Mat expresses how young cannon fodder should get over it, implying that advertising/media will always be hard work ..with an abundance of unpaid overhours. Sounds like the messenger of a decaying industry trying way too hard to stay competitive in a growingly low-margin business.
Hypothetically imagining that for one time most agencies would hire sufficient staff (and allocating suitable resources), facilitating a balanced work-life culture amongst their employees, their profit margins would shrink considerably. Clients don’t want to pay more than they did years ago. They expect to pay less, while most shareholders, owners or investors expect to get more from their agency property. Who’s inbetween? Gen-Y!
Mat mentioned “Gen Y are loyal and retainable when treated with the right management style”. Just between the lines this notion implies manipulative people management tactics to make the “sheep” work harder. You can already foresee the first HR/C-Suite blogs shouting out their most recent achievements in posts such as “How to make Gen-Y work harder without spending a dime”.

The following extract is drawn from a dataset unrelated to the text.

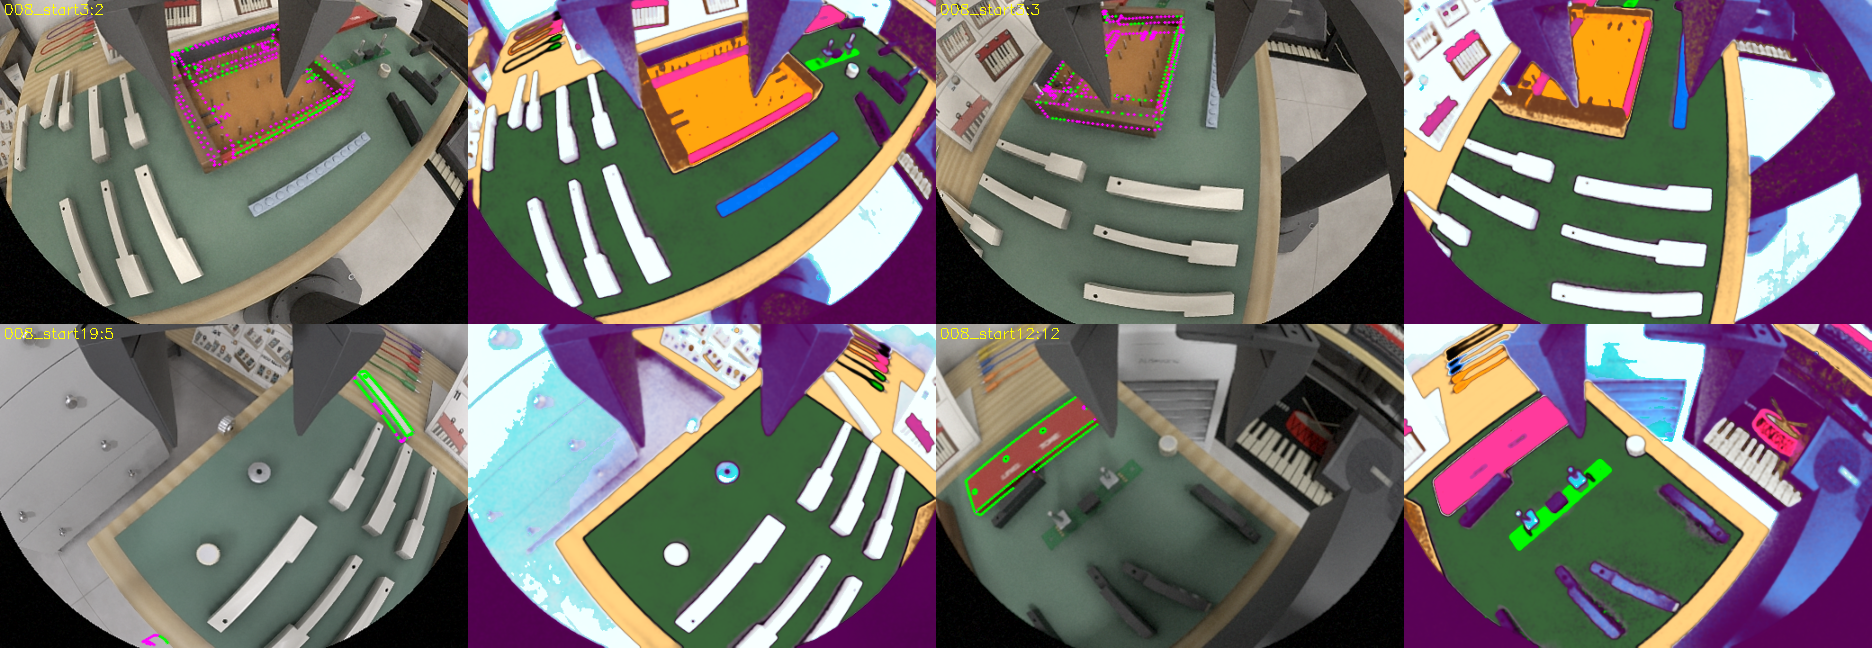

Gen-Y. Don’t lie to yourself, the glamour and lifestyle of advertising industries’ golden age is longtime over. Some prophets still mantra-like celebrate the past and hold their banners high in rememberance of the great days. In fact, You won’t be famous, you won’t be remembered for any award, you won’t face sudden applause while going through your neighbourhood, your kids won’t adore you because you created campaign x.
Nowadays, fulfilling work originates from other industries. And by the way, it’s less about the work that you do, its about the people you work with, the challenges you master, the money you carry home, the experiences you build and share with your partner/friends and the champions you raise in your family. As always, advertising takes itself way too important. Listening to someone like Mat Baxter is the best reason to laugh about this self-indulgent club.